Lo strato corneo è soggetto a sfregamento e si sfalda lentamente e costantemente come forfora, che tutti ben conosciamo. In media una persona perde nel corso della vita circa 18 kg di queste minute squame, di cui si nutrono gli acari della polvere che si annidano nelle nostre case e nella biancheria da letto.
Questo strato viene continuamente rimpinzato dalle cellule generate con la divisione delle cellule dello strato basale. In effetti l'epidermide viene completamente rinnovata nell'arco di 25-45 giorni.

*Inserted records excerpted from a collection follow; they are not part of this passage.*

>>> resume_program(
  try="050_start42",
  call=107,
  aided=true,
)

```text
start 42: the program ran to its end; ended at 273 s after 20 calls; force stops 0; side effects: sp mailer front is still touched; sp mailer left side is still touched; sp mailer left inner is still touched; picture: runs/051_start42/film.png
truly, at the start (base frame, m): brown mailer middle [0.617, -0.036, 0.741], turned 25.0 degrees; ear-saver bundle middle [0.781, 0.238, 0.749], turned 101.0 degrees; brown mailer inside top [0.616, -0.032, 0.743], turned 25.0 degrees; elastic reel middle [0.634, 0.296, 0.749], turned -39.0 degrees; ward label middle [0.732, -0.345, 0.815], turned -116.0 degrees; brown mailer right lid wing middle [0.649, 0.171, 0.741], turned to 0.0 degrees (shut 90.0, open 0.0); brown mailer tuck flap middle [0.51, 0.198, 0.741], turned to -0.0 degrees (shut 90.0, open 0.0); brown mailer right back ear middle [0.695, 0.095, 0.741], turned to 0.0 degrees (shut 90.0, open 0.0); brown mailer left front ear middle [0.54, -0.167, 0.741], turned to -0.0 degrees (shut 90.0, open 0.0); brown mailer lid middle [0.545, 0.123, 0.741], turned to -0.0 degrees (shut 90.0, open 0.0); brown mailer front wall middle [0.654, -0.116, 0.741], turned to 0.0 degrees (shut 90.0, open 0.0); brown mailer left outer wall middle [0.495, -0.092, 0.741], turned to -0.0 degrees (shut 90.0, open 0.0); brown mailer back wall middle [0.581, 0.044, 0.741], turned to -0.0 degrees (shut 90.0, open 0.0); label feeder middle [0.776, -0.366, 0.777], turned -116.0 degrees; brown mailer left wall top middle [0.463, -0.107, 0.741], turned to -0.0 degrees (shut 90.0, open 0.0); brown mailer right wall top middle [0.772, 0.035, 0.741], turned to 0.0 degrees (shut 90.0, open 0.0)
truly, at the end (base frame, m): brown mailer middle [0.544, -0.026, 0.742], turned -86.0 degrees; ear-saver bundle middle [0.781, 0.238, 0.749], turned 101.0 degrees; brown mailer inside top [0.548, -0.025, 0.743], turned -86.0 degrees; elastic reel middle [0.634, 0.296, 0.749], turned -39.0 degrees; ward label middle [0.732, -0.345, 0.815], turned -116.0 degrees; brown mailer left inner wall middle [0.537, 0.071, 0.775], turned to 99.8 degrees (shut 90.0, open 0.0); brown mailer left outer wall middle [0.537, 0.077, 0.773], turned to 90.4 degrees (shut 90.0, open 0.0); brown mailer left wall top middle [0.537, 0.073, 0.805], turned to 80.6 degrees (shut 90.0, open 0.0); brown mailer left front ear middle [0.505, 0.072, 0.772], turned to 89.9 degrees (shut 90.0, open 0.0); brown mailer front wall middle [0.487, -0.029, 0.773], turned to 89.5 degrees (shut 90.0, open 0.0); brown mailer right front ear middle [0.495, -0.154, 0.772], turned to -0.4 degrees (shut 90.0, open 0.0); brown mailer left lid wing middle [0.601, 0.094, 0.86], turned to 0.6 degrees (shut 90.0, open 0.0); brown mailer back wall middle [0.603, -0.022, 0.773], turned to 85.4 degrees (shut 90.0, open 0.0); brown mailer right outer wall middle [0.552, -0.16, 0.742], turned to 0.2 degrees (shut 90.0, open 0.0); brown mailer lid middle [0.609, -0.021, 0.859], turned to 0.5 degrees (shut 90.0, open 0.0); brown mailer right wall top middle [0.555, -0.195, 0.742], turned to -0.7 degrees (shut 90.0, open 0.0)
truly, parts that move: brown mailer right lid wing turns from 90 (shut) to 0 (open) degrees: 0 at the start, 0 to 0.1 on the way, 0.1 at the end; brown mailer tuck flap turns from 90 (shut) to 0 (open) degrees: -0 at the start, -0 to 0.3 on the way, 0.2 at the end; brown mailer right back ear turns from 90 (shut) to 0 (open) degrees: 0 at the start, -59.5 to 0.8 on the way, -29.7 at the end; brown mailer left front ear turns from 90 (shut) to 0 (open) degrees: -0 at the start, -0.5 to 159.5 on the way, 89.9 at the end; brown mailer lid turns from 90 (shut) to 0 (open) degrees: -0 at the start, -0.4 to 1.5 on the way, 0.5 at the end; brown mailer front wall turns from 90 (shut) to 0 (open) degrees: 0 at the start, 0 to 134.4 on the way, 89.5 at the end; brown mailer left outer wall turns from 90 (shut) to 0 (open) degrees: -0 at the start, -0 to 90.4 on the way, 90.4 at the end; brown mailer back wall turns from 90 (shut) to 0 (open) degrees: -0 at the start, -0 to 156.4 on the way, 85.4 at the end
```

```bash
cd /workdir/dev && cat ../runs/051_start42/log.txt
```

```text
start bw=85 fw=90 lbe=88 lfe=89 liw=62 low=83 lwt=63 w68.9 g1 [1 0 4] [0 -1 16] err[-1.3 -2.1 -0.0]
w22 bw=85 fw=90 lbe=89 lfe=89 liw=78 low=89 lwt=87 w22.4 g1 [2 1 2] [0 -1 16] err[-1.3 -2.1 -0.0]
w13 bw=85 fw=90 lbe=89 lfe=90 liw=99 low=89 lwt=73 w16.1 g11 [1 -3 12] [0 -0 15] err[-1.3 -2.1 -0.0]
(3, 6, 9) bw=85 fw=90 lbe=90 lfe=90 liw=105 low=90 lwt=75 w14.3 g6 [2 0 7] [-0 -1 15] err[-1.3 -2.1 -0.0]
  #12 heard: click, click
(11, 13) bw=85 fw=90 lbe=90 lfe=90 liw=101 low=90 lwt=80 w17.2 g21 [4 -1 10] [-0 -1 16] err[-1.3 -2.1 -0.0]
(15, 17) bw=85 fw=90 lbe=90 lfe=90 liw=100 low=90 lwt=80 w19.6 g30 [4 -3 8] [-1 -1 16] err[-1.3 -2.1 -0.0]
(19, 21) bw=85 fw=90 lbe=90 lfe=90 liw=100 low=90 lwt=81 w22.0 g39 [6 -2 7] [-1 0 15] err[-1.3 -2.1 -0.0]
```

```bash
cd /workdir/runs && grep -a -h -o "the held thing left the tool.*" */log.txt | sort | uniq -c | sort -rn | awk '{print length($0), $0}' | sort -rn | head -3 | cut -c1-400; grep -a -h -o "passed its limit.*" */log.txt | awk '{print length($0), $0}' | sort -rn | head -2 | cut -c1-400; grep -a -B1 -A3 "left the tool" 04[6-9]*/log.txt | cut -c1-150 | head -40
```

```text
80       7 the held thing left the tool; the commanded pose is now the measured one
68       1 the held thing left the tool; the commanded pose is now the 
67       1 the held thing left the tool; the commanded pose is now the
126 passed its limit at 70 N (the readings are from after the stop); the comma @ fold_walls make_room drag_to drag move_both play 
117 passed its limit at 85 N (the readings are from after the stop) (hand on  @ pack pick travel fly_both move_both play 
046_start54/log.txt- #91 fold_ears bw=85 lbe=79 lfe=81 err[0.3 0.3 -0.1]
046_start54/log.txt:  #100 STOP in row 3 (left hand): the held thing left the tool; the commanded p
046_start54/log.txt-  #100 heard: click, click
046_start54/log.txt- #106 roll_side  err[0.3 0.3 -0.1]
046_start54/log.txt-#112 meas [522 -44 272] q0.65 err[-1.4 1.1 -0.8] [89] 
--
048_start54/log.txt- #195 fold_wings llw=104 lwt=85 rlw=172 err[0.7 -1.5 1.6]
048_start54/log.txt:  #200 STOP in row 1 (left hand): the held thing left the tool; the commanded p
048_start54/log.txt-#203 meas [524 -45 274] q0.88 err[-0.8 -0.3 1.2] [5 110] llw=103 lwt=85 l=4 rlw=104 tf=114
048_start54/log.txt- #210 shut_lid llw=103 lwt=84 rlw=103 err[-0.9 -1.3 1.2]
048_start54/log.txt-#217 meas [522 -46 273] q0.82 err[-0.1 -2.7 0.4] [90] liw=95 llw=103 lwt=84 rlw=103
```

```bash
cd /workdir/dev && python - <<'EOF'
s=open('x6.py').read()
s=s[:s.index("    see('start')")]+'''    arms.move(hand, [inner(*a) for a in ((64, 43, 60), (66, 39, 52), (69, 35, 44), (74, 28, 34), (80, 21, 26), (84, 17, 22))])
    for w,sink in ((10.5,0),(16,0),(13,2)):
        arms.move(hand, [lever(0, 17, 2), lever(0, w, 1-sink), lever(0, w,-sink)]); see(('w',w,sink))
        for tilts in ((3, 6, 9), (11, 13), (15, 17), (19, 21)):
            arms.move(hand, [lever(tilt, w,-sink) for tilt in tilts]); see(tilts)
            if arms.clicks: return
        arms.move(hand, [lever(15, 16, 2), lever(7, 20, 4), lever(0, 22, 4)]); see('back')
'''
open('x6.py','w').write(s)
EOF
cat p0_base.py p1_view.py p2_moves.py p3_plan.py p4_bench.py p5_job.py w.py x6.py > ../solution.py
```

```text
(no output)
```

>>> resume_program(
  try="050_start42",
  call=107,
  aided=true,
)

La cute è composta da due tipi di tessuto. All’esterno si trova l’epidermide, costituita da epitelio pavimentoso stratificato capace di cheratinizzazione, che lo rende duro e resistente. Il derma sottostante è formato prevalentemente da tessuto connettivo denso. Epidermide e derma sono uniti saldamente; tuttavia una scottatura o l’attrito (come lo sfregamento di una scarpa poco adatta) possono causarne la separazione, permettendo al liquido interstiziale di accumularsi nello spazio interposto formando una vescica. Sotto al derma si trova il tessuto sottocutaneo, o ipoderma, essenzialmente costituito da tessuto adiposo, che non è considerato una parte della cute, ma serve ad ancorare la cute agli organi sottostanti. Il tessuto sottocutaneo ha la funzione di ammortizzare gli urti e di isolare i tessuti più profondi dalle variazioni di temperatura estreme che si verificano all’esterno del corpo. È anche responsabile del contorno curvilineo del corpo, più caratteristico dell’anatomia femminile che di quella maschile.

La melanina, un pigmento il cui colore varia dal giallo al bruno al nero, è prodotta dai melanociti, cellule speciali con lunghi prolungamenti citoplasmatici situate principalmente nello strato basale. Quando la cute è esposta alla luce solare, che stimola i melanociti a produrre più melanina, si ha l'abbronzatura. Quando producono la melanina, i melanociti l'accumulano al loro interno in grandi delimitati da membrana, i melanosomi, che poi si spostano in superficie. All'interno dei cheratinociti la melanina forma sopra la parte superficiale del nucleo un «ombrello » di pigmento che ripara il materiale genetico (DNA) dagli effetti dannosi dei raggi ultravioletti della luce solare.
Quando la melanina è concentrata in una chiazza compaiono le lentiggini e i nei (o nevi).